Para mí, que tuve la enorme suerte de verla en estreno en el barcelonés Palacio Balañá cuando acababa de ser remodelado y disponía de una enorme sala con unas butacas de ensueño, la película que puso en la historia a Steven Spielberg, Jaws (1975) traducido su título en España como Tiburón, es una pieza que forma parte de mi historia cinéfila particular y sí: es mítica.
La película se basa en una novela de Peter Benchley que fue un superventas en los Estados Unidos y animó a Zanuck en el empeño y luego se vendió muy bien en el resto del mundo a remolque del estreno de la película que, además de iniciar la nueva modalidad de presentaciones en verano, explotó con gran fuerza todos los conceptos que la mercadotecnia supo asociar a lo que, por sí mismo, fue un rotundo éxito que nadie suponía: el esfuerzo de promoción intentaba como sigue haciendo, pasado tanto tiempo, ayudar a la película, porque ni su propio productor esperaba que de un casi novato Spielberg y unos actores usualmente ocupados en personajes de refuerzo, característicos, pudiera surgir una película que acabara siendo histórica, máxime cuando Spielberg se mostró nada proclive a seguir el guión escrito por Benchley, quitando y añadiendo pasajes a su gusto.

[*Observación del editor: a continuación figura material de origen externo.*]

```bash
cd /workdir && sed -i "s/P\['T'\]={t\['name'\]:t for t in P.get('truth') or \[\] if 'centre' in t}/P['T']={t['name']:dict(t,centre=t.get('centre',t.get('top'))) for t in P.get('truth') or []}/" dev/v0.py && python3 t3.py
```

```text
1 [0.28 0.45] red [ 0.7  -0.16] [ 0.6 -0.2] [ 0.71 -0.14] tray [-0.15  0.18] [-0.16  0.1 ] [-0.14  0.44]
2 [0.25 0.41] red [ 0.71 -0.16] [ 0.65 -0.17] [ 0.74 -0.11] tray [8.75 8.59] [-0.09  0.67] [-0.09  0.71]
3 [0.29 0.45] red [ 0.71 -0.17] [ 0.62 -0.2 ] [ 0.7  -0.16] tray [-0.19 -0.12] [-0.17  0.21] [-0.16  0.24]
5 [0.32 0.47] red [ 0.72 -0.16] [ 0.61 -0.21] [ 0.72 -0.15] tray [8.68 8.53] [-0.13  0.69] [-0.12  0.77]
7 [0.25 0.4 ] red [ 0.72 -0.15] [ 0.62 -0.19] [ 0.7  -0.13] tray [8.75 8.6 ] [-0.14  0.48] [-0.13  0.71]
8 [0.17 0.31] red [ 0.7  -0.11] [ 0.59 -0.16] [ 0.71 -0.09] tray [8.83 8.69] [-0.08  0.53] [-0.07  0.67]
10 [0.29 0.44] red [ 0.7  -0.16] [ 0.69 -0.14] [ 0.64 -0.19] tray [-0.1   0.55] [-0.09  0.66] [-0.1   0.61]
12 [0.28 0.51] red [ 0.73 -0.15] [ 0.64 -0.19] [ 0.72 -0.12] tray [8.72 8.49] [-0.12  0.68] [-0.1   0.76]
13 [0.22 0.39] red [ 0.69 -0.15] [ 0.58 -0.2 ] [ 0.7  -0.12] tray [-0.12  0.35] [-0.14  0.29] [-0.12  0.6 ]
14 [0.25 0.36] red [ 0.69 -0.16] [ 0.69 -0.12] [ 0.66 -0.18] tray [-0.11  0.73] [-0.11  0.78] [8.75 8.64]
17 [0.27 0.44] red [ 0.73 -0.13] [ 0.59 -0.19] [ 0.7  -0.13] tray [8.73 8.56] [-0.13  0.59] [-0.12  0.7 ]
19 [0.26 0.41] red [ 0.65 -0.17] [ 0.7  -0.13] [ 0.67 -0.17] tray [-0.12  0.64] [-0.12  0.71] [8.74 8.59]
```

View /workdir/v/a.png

Es de reconocer que Steven Spielberg supo aprovechar al máximo el presupuesto con que contaba invirtiéndolo en unos efectos especiales novedosos para la época que administra con cuenta gotas y muy sabiamente.
La trama, cabe suponer que conocida a estas alturas, consiste en la súbita e indeseada aparición en las costas de una isla turística de un escualo que dotado de temibles mandíbulas (jaws) se alimenta de cualquier bañista con el que tropieza y su consecuente persecución a cargo del jefe de la policía local, Martin Brody (Scheider) con el concurso del oceanógrafo Matt Hooper (Dreyfuss) ambos embarcados casi de polizontes forzados con el pescador de tiburones Sam Quint (Shaw) que es el dueño del barco y el experto en la faena.
Spielberg demuestra una sabiduría cinematográfica inusual en un novato y dirige muy bien el rodaje dominando el ritmo que imprime a la trama: disponiendo de un metraje de dos horas, dedica la primera parte a provocar la ansiedad mediante los sucesivos ataques del escualo, presentados con maestría: apoyándose en la excelente sintonía compuesta por John Williams substituye durante los primeros sesenta minutos la figura del amenazante tiburón por las notas musicales que acompañan una zigzagueante cámara en unos encuadres subjetivos que imprimen fuerza y violencia a las escenas sin caer en el recurso fácil, estremeciendo y asustando al espectador, manteniéndolo en vilo, el culo prieto y clavado a la butaca.
Pero es luego, en la segunda parte, cuando de forma sorprendente alarga hasta los sesenta minutos la persecución de los tres hombres subidos a ese barco que llegará a parecer minúsculo cuando, por fin, atisbemos fugaces, las enormes mandíbulas provistas de miles de dientes que nos infundirán pavor: Spielberg mantiene la tensión con un incremento exponencial dosificando con maestría absoluta el tempo interno de la narración, escribiendo con la cámara un cuento terrorífico que apresa la atención sin que nada parezca sobrar ni faltar: con una cierta libertad en la improvisación a los actores en una situación de rodaje particularmente complicada, cual es mantener los tres personajes en el esquife durante una hora, Spielberg mantiene tensa la cuerda y no afloja hasta el final.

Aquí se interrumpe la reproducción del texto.